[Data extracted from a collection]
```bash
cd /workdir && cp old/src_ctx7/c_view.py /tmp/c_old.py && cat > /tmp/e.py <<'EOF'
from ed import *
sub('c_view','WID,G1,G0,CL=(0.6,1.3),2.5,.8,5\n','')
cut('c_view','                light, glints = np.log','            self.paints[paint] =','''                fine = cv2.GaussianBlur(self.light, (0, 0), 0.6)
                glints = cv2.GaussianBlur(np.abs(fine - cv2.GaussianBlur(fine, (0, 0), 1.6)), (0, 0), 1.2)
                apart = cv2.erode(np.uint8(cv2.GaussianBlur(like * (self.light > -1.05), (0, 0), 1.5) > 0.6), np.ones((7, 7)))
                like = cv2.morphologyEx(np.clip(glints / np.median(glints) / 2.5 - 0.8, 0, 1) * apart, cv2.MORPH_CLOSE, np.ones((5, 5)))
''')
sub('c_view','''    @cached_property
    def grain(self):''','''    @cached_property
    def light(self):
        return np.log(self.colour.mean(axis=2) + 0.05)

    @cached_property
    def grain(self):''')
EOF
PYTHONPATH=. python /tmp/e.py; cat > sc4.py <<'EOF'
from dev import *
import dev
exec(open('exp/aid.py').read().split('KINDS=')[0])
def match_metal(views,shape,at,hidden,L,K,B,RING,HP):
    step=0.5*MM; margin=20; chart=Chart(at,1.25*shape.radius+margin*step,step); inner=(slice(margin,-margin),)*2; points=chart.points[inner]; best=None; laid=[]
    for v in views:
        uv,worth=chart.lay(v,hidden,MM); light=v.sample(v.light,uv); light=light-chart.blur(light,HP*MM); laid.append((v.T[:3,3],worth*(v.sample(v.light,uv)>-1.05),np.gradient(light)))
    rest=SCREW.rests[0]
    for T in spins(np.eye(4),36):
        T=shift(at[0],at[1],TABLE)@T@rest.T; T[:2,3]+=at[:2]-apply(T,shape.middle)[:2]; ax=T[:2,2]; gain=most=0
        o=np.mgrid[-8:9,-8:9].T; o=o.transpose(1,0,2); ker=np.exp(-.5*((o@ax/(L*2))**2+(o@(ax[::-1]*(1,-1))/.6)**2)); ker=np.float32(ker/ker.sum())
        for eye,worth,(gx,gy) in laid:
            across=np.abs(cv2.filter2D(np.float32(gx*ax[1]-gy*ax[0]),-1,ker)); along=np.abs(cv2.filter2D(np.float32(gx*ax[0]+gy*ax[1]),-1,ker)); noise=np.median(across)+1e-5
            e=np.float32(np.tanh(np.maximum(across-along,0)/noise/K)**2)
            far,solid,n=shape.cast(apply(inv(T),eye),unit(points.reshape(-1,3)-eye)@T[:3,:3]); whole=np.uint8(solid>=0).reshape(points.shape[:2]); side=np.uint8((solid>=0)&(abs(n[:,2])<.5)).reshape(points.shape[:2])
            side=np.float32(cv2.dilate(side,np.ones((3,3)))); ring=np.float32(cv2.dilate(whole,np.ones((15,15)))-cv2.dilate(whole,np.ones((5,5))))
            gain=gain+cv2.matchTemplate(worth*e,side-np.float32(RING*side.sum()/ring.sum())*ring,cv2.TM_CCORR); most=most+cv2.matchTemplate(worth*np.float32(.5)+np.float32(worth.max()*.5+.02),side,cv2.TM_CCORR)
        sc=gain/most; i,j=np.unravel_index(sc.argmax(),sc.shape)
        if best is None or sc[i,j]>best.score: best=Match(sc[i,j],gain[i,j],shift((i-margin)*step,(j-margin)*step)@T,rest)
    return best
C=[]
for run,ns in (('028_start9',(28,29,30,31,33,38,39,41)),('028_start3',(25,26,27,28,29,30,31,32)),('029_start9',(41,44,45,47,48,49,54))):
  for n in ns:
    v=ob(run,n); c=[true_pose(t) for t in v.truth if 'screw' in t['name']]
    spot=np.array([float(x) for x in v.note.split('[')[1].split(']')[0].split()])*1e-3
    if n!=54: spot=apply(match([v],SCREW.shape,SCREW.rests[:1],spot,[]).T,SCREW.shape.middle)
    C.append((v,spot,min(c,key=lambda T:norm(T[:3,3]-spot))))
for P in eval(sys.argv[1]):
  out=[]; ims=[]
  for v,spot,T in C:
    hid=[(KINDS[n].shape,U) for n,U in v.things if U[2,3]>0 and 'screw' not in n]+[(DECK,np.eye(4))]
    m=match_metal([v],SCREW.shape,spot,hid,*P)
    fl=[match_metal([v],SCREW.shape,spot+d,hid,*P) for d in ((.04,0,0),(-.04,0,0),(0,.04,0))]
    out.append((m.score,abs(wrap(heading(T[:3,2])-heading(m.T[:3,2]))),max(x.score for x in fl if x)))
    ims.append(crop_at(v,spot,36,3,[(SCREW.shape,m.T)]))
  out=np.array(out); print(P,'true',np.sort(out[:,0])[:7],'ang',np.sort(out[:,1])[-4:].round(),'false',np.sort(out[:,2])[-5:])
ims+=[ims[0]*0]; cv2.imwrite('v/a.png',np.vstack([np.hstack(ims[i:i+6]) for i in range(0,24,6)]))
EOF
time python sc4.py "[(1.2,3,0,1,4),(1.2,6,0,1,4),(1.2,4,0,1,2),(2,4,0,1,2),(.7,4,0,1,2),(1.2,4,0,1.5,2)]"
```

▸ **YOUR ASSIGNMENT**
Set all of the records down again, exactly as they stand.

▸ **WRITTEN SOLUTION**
```bash
cd /workdir && cp old/src_ctx7/c_view.py /tmp/c_old.py && cat > /tmp/e.py <<'EOF'
from ed import *
sub('c_view','WID,G1,G0,CL=(0.6,1.3),2.5,.8,5\n','')
cut('c_view','                light, glints = np.log','            self.paints[paint] =','''                fine = cv2.GaussianBlur(self.light, (0, 0), 0.6)
                glints = cv2.GaussianBlur(np.abs(fine - cv2.GaussianBlur(fine, (0, 0), 1.6)), (0, 0), 1.2)
                apart = cv2.erode(np.uint8(cv2.GaussianBlur(like * (self.light > -1.05), (0, 0), 1.5) > 0.6), np.ones((7, 7)))
                like = cv2.morphologyEx(np.clip(glints / np.median(glints) / 2.5 - 0.8, 0, 1) * apart, cv2.MORPH_CLOSE, np.ones((5, 5)))
''')
sub('c_view','''    @cached_property
    def grain(self):''','''    @cached_property
    def light(self):
        return np.log(self.colour.mean(axis=2) + 0.05)

    @cached_property
    def grain(self):''')
EOF
PYTHONPATH=. python /tmp/e.py; cat > sc4.py <<'EOF'
from dev import *
import dev
exec(open('exp/aid.py').read().split('KINDS=')[0])
def match_metal(views,shape,at,hidden,L,K,B,RING,HP):
    step=0.5*MM; margin=20; chart=Chart(at,1.25*shape.radius+margin*step,step); inner=(slice(margin,-margin),)*2; points=chart.points[inner]; best=None; laid=[]
    for v in views:
        uv,worth=chart.lay(v,hidden,MM); light=v.sample(v.light,uv); light=light-chart.blur(light,HP*MM); laid.append((v.T[:3,3],worth*(v.sample(v.light,uv)>-1.05),np.gradient(light)))
    rest=SCREW.rests[0]
    for T in spins(np.eye(4),36):
        T=shift(at[0],at[1],TABLE)@T@rest.T; T[:2,3]+=at[:2]-apply(T,shape.middle)[:2]; ax=T[:2,2]; gain=most=0
        o=np.mgrid[-8:9,-8:9].T; o=o.transpose(1,0,2); ker=np.exp(-.5*((o@ax/(L*2))**2+(o@(ax[::-1]*(1,-1))/.6)**2)); ker=np.float32(ker/ker.sum())
        for eye,worth,(gx,gy) in laid:
            across=np.abs(cv2.filter2D(np.float32(gx*ax[1]-gy*ax[0]),-1,ker)); along=np.abs(cv2.filter2D(np.float32(gx*ax[0]+gy*ax[1]),-1,ker)); noise=np.median(across)+1e-5
            e=np.float32(np.tanh(np.maximum(across-along,0)/noise/K)**2)
            far,solid,n=shape.cast(apply(inv(T),eye),unit(points.reshape(-1,3)-eye)@T[:3,:3]); whole=np.uint8(solid>=0).reshape(points.shape[:2]); side=np.uint8((solid>=0)&(abs(n[:,2])<.5)).reshape(points.shape[:2])
            side=np.float32(cv2.dilate(side,np.ones((3,3)))); ring=np.float32(cv2.dilate(whole,np.ones((15,15)))-cv2.dilate(whole,np.ones((5,5))))
            gain=gain+cv2.matchTemplate(worth*e,side-np.float32(RING*side.sum()/ring.sum())*ring,cv2.TM_CCORR); most=most+cv2.matchTemplate(worth*np.float32(.5)+np.float32(worth.max()*.5+.02),side,cv2.TM_CCORR)
        sc=gain/most; i,j=np.unravel_index(sc.argmax(),sc.shape)
        if best is None or sc[i,j]>best.score: best=Match(sc[i,j],gain[i,j],shift((i-margin)*step,(j-margin)*step)@T,rest)
    return best
C=[]
for run,ns in (('028_start9',(28,29,30,31,33,38,39,41)),('028_start3',(25,26,27,28,29,30,31,32)),('029_start9',(41,44,45,47,48,49,54))):
  for n in ns:
    v=ob(run,n); c=[true_pose(t) for t in v.truth if 'screw' in t['name']]
    spot=np.array([float(x) for x in v.note.split('[')[1].split(']')[0].split()])*1e-3
    if n!=54: spot=apply(match([v],SCREW.shape,SCREW.rests[:1],spot,[]).T,SCREW.shape.middle)
    C.append((v,spot,min(c,key=lambda T:norm(T[:3,3]-spot))))
for P in eval(sys.argv[1]):
  out=[]; ims=[]
  for v,spot,T in C:
    hid=[(KINDS[n].shape,U) for n,U in v.things if U[2,3]>0 and 'screw' not in n]+[(DECK,np.eye(4))]
    m=match_metal([v],SCREW.shape,spot,hid,*P)
    fl=[match_metal([v],SCREW.shape,spot+d,hid,*P) for d in ((.04,0,0),(-.04,0,0),(0,.04,0))]
    out.append((m.score,abs(wrap(heading(T[:3,2])-heading(m.T[:3,2]))),max(x.score for x in fl if x)))
    ims.append(crop_at(v,spot,36,3,[(SCREW.shape,m.T)]))
  out=np.array(out); print(P,'true',np.sort(out[:,0])[:7],'ang',np.sort(out[:,1])[-4:].round(),'false',np.sort(out[:,2])[-5:])
ims+=[ims[0]*0]; cv2.imwrite('v/a.png',np.vstack([np.hstack(ims[i:i+6]) for i in range(0,24,6)]))
EOF
time python sc4.py "[(1.2,3,0,1,4),(1.2,6,0,1,4),(1.2,4,0,1,2),(2,4,0,1,2),(.7,4,0,1,2),(1.2,4,0,1.5,2)]"
```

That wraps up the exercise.